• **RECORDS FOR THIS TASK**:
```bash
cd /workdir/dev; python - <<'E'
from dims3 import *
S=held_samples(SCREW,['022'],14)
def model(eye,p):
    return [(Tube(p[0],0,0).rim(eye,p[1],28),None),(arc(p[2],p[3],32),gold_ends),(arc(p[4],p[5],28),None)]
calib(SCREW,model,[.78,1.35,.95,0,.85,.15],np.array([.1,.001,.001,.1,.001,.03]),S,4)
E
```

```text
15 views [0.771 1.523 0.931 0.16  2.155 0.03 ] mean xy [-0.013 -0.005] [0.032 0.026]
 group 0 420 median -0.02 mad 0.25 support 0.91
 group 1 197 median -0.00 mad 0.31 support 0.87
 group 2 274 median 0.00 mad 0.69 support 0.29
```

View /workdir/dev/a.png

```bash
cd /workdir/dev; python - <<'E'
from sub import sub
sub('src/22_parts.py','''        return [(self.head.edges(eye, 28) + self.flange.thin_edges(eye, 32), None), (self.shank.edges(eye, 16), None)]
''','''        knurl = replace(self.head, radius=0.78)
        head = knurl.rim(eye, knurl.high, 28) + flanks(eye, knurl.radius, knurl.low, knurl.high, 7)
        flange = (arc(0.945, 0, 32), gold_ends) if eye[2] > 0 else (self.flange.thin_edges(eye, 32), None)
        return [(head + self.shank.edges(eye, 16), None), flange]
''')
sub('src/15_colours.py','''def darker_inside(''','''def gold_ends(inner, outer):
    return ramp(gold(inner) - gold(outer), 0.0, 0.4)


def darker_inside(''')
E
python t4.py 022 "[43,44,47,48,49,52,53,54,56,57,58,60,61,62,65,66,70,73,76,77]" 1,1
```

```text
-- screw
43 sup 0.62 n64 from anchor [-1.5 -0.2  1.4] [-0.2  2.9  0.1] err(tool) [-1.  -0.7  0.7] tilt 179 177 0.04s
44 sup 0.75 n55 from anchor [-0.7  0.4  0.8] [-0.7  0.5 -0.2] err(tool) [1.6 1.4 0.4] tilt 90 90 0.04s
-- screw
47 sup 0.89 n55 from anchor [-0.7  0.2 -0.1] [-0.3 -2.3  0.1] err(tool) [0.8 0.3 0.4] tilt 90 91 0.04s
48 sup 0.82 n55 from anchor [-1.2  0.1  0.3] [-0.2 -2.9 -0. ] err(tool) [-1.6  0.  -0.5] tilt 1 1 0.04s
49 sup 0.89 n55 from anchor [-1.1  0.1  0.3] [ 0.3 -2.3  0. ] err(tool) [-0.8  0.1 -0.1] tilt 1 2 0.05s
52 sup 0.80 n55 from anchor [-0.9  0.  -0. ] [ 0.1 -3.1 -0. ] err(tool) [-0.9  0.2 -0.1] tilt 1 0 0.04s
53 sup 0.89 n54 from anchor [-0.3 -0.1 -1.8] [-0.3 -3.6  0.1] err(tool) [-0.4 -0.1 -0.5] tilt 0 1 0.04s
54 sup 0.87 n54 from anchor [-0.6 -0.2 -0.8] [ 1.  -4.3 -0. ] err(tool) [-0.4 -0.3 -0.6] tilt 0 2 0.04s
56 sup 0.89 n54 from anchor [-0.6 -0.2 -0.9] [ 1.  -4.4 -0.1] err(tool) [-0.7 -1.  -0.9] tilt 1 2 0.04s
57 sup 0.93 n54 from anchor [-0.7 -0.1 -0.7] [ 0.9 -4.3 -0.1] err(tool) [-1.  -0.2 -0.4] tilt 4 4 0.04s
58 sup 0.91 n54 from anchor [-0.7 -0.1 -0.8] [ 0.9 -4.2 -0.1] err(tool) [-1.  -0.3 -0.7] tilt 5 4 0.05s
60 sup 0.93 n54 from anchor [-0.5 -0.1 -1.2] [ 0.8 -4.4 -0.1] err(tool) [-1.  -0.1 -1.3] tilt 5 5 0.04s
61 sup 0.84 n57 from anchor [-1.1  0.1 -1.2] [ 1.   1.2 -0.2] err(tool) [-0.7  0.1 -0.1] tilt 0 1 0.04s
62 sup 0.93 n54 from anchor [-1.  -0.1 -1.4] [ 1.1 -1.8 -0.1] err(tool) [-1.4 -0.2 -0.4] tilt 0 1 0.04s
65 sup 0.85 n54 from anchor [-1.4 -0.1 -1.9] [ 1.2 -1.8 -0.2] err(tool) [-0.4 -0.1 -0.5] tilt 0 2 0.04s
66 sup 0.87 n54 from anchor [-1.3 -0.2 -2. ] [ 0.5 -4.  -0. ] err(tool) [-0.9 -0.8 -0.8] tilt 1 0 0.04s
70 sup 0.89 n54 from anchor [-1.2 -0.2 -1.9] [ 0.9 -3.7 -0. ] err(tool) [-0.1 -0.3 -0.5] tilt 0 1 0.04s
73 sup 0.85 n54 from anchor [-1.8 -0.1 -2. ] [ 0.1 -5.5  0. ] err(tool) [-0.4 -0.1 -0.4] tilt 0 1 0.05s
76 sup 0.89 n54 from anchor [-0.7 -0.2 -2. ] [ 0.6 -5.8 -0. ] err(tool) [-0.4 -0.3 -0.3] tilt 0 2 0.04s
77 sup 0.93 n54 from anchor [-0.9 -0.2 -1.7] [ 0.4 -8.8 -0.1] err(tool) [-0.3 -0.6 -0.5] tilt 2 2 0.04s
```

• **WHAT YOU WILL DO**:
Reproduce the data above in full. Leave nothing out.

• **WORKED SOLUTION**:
```bash
cd /workdir/dev; python - <<'E'
from dims3 import *
S=held_samples(SCREW,['022'],14)
def model(eye,p):
    return [(Tube(p[0],0,0).rim(eye,p[1],28),None),(arc(p[2],p[3],32),gold_ends),(arc(p[4],p[5],28),None)]
calib(SCREW,model,[.78,1.35,.95,0,.85,.15],np.array([.1,.001,.001,.1,.001,.03]),S,4)
E
```

```text
15 views [0.771 1.523 0.931 0.16  2.155 0.03 ] mean xy [-0.013 -0.005] [0.032 0.026]
 group 0 420 median -0.02 mad 0.25 support 0.91
 group 1 197 median -0.00 mad 0.31 support 0.87
 group 2 274 median 0.00 mad 0.69 support 0.29
```

View /workdir/dev/a.png

```bash
cd /workdir/dev; python - <<'E'
from sub import sub
sub('src/22_parts.py','''        return [(self.head.edges(eye, 28) + self.flange.thin_edges(eye, 32), None), (self.shank.edges(eye, 16), None)]
''','''        knurl = replace(self.head, radius=0.78)
        head = knurl.rim(eye, knurl.high, 28) + flanks(eye, knurl.radius, knurl.low, knurl.high, 7)
        flange = (arc(0.945, 0, 32), gold_ends) if eye[2] > 0 else (self.flange.thin_edges(eye, 32), None)
        return [(head + self.shank.edges(eye, 16), None), flange]
''')
sub('src/15_colours.py','''def darker_inside(''','''def gold_ends(inner, outer):
    return ramp(gold(inner) - gold(outer), 0.0, 0.4)


def darker_inside(''')
E
python t4.py 022 "[43,44,47,48,49,52,53,54,56,57,58,60,61,62,65,66,70,73,76,77]" 1,1
```

```text
-- screw
43 sup 0.62 n64 from anchor [-1.5 -0.2  1.4] [-0.2  2.9  0.1] err(tool) [-1.  -0.7  0.7] tilt 179 177 0.04s
44 sup 0.75 n55 from anchor [-0.7  0.4  0.8] [-0.7  0.5 -0.2] err(tool) [1.6 1.4 0.4] tilt 90 90 0.04s
-- screw
47 sup 0.89 n55 from anchor [-0.7  0.2 -0.1] [-0.3 -2.3  0.1] err(tool) [0.8 0.3 0.4] tilt 90 91 0.04s
48 sup 0.82 n55 from anchor [-1.2  0.1  0.3] [-0.2 -2.9 -0. ] err(tool) [-1.6  0.  -0.5] tilt 1 1 0.04s
49 sup 0.89 n55 from anchor [-1.1  0.1  0.3] [ 0.3 -2.3  0. ] err(tool) [-0.8  0.1 -0.1] tilt 1 2 0.05s
52 sup 0.80 n55 from anchor [-0.9  0.  -0. ] [ 0.1 -3.1 -0. ] err(tool) [-0.9  0.2 -0.1] tilt 1 0 0.04s
53 sup 0.89 n54 from anchor [-0.3 -0.1 -1.8] [-0.3 -3.6  0.1] err(tool) [-0.4 -0.1 -0.5] tilt 0 1 0.04s
54 sup 0.87 n54 from anchor [-0.6 -0.2 -0.8] [ 1.  -4.3 -0. ] err(tool) [-0.4 -0.3 -0.6] tilt 0 2 0.04s
56 sup 0.89 n54 from anchor [-0.6 -0.2 -0.9] [ 1.  -4.4 -0.1] err(tool) [-0.7 -1.  -0.9] tilt 1 2 0.04s
57 sup 0.93 n54 from anchor [-0.7 -0.1 -0.7] [ 0.9 -4.3 -0.1] err(tool) [-1.  -0.2 -0.4] tilt 4 4 0.04s
58 sup 0.91 n54 from anchor [-0.7 -0.1 -0.8] [ 0.9 -4.2 -0.1] err(tool) [-1.  -0.3 -0.7] tilt 5 4 0.05s
60 sup 0.93 n54 from anchor [-0.5 -0.1 -1.2] [ 0.8 -4.4 -0.1] err(tool) [-1.  -0.1 -1.3] tilt 5 5 0.04s
61 sup 0.84 n57 from anchor [-1.1  0.1 -1.2] [ 1.   1.2 -0.2] err(tool) [-0.7  0.1 -0.1] tilt 0 1 0.04s
62 sup 0.93 n54 from anchor [-1.  -0.1 -1.4] [ 1.1 -1.8 -0.1] err(tool) [-1.4 -0.2 -0.4] tilt 0 1 0.04s
65 sup 0.85 n54 from anchor [-1.4 -0.1 -1.9] [ 1.2 -1.8 -0.2] err(tool) [-0.4 -0.1 -0.5] tilt 0 2 0.04s
66 sup 0.87 n54 from anchor [-1.3 -0.2 -2. ] [ 0.5 -4.  -0. ] err(tool) [-0.9 -0.8 -0.8] tilt 1 0 0.04s
70 sup 0.89 n54 from anchor [-1.2 -0.2 -1.9] [ 0.9 -3.7 -0. ] err(tool) [-0.1 -0.3 -0.5] tilt 0 1 0.04s
73 sup 0.85 n54 from anchor [-1.8 -0.1 -2. ] [ 0.1 -5.5  0. ] err(tool) [-0.4 -0.1 -0.4] tilt 0 1 0.05s
76 sup 0.89 n54 from anchor [-0.7 -0.2 -2. ] [ 0.6 -5.8 -0. ] err(tool) [-0.4 -0.3 -0.3] tilt 0 2 0.04s
77 sup 0.93 n54 from anchor [-0.9 -0.2 -1.7] [ 0.4 -8.8 -0.1] err(tool) [-0.3 -0.6 -0.5] tilt 2 2 0.04s
```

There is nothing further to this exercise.